Такие мои отзывы несомненно и прямо относятся к тому старому славянофильству, которое взял под свою защиту г-н Самарин, между тем он совершенно о них умалчивает, а обращает особенное внимание на такие суждения, которые непосредственно касаются идей г-на Яроша и Комп., а к старым славянофилам имеют лишь косвенное и отдаленное отношение. Г-н Самарин может считать мои благоприятные отзывы о славянофильстве недостаточными; но все-таки если бы он о них упомянул, то это помешало бы ему обвинять меня в каком-то злобном и умышленно несправедливом отношении к родоначальникам нашего национализма. Каковы мои личные чувства к тем или другим писателям – это вопрос, конечно, малоинтересный. К сожалению, из моей мнимой несправедливости к славянофильству г-н Самарин выводит в конце своей статьи очень далекие и важные заключения. Ради них я считаю нужным выяснить фактическую истину в этом деле.
Прежде чем перейти к более серьезным пунктам, я должен отклонить от себя одно обвинение, столь же странное, сколько и неосновательное.

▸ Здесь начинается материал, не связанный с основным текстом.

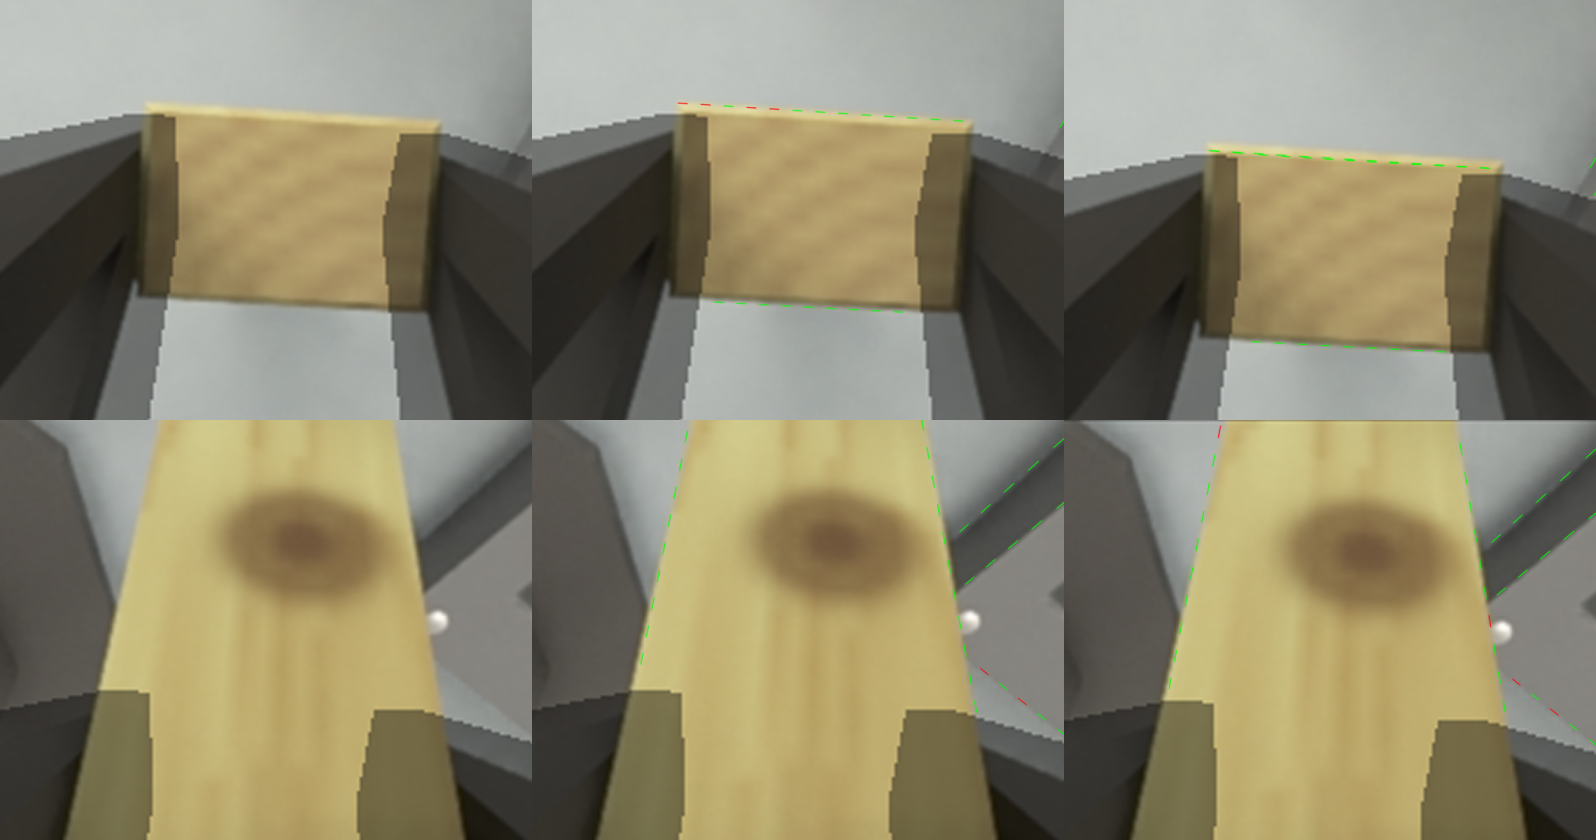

По поводу несомненно преувеличенного значения, которое в первоначальном славянофильском кружке придавалось вопросу о внешних формах быта и в особенности о национальном костюме [182], г-н Самарин наносит мне неожиданный удар, едва ли способный ослабить комичное впечатление всего этого эпизода. Приведя мое замечание, что «циркуляр министра внутренних дел, разъяснивший тогда несовместимость бороды с дворянским мундиром, был если и не самым основательным, то, во всяком случае, самым успешным изо всех министерских циркуляров», г-н Самарин выводит отсюда заключение, что я (вместе с редакцией «Вестника Европы») сочувствую правительственным мерам против русского костюма и солидарен с графом Закревским, возбудившим эти меры. Что упомянутый министерский циркуляр имел быстрый и прочный успех, это есть факт несомненный. Но из чего же г-н Самарин заключил о нашем сочувствии этому успешному мероприятию? Мне остается только объявить за себя и за редакцию «Вестника Европы», что ношение какого бы то ни было костюма (не оскорбляющего чувства стыдливости) мы всегда считали и считаем за неотъемлемое право человека и гражданина и что если бы славянофилы в данном случае твердо стали за право бороды и кафтана, то, несмотря на маловажность предмета, они и тут заслуживали бы, на наш взгляд, полного уважения и сочувствия.